Dredging the Marikina River section can also help reduce the peak water flows that normally go into the Laguna Lake through the Manggahan Floodway, and reduce flooding experienced by many lakeside towns in Rizal and Laguna provinces, Ang said.

Ang added that thus far, SMC has made significant progress in deepening portions of the Pasig River, particularly sections of the river in Pandacan/Sta.Mesa, Paco/San Miguel area. According to hydrographic or depth surveys before and after dredging, sections that only measure two to three meters in depth are now more than five to six meters deep.

“We are confident that in the coming rainy seasons, the increased capacity of the river will reduce flooding in many areas in Pasig, Makati, Mandaluyong, and Manila.
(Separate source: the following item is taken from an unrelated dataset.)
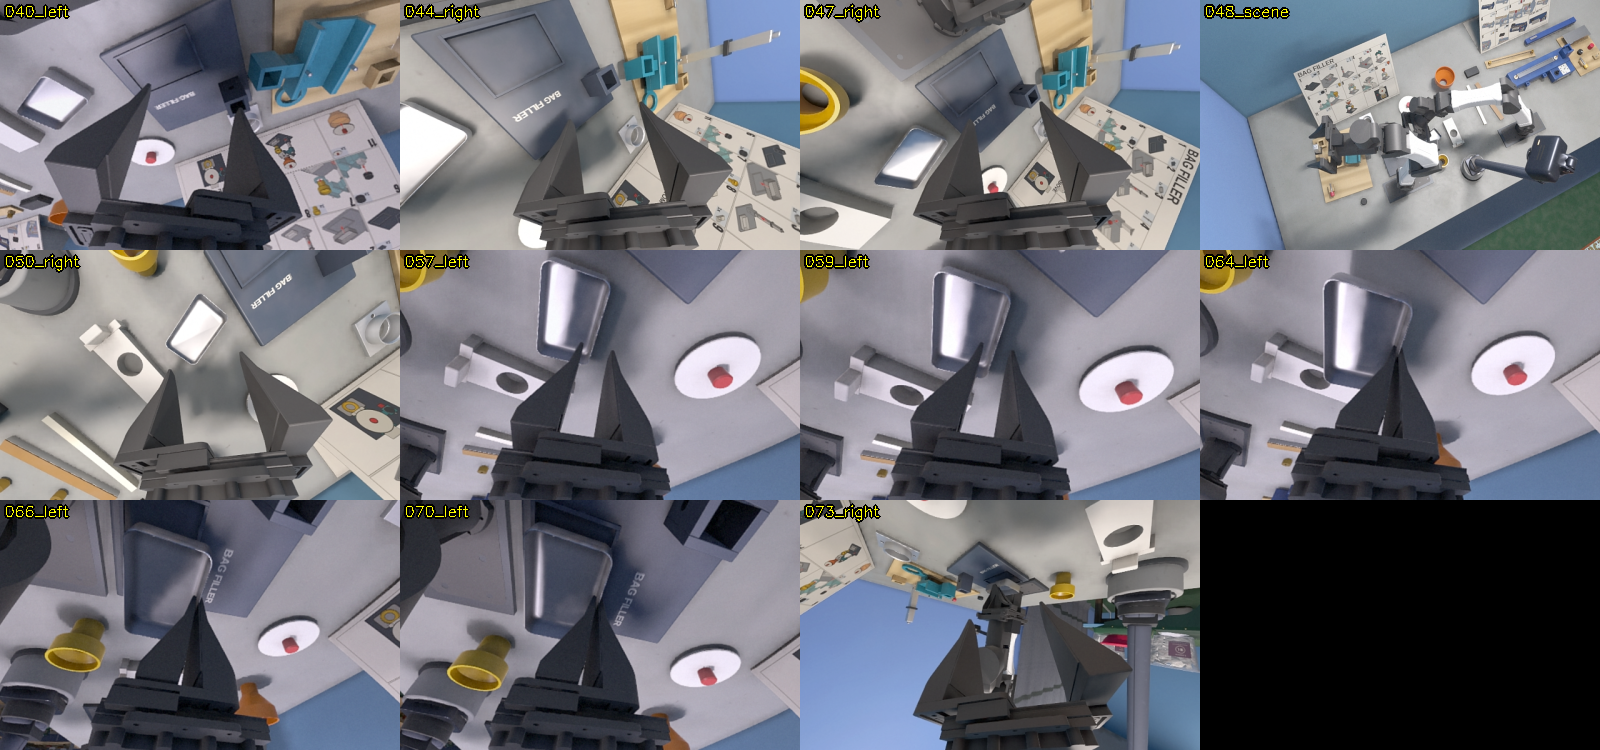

And if ever there will be flooding, it can quickly subside in just a few hours,” Ang said.

“This was our experience in the ongoing Tullahan River rehabilitation. To date, our extraction output there has reached 825,142 metric tons and with more personnel and equipment, we expect to hit the one-million mark before or by June this year. According to feedback from local government units, including Valenzuela, flooding has subsided faster than usual in their areas,” said Ang about the P1-billion Tullahan River rehabilitation effort that started in June 2020.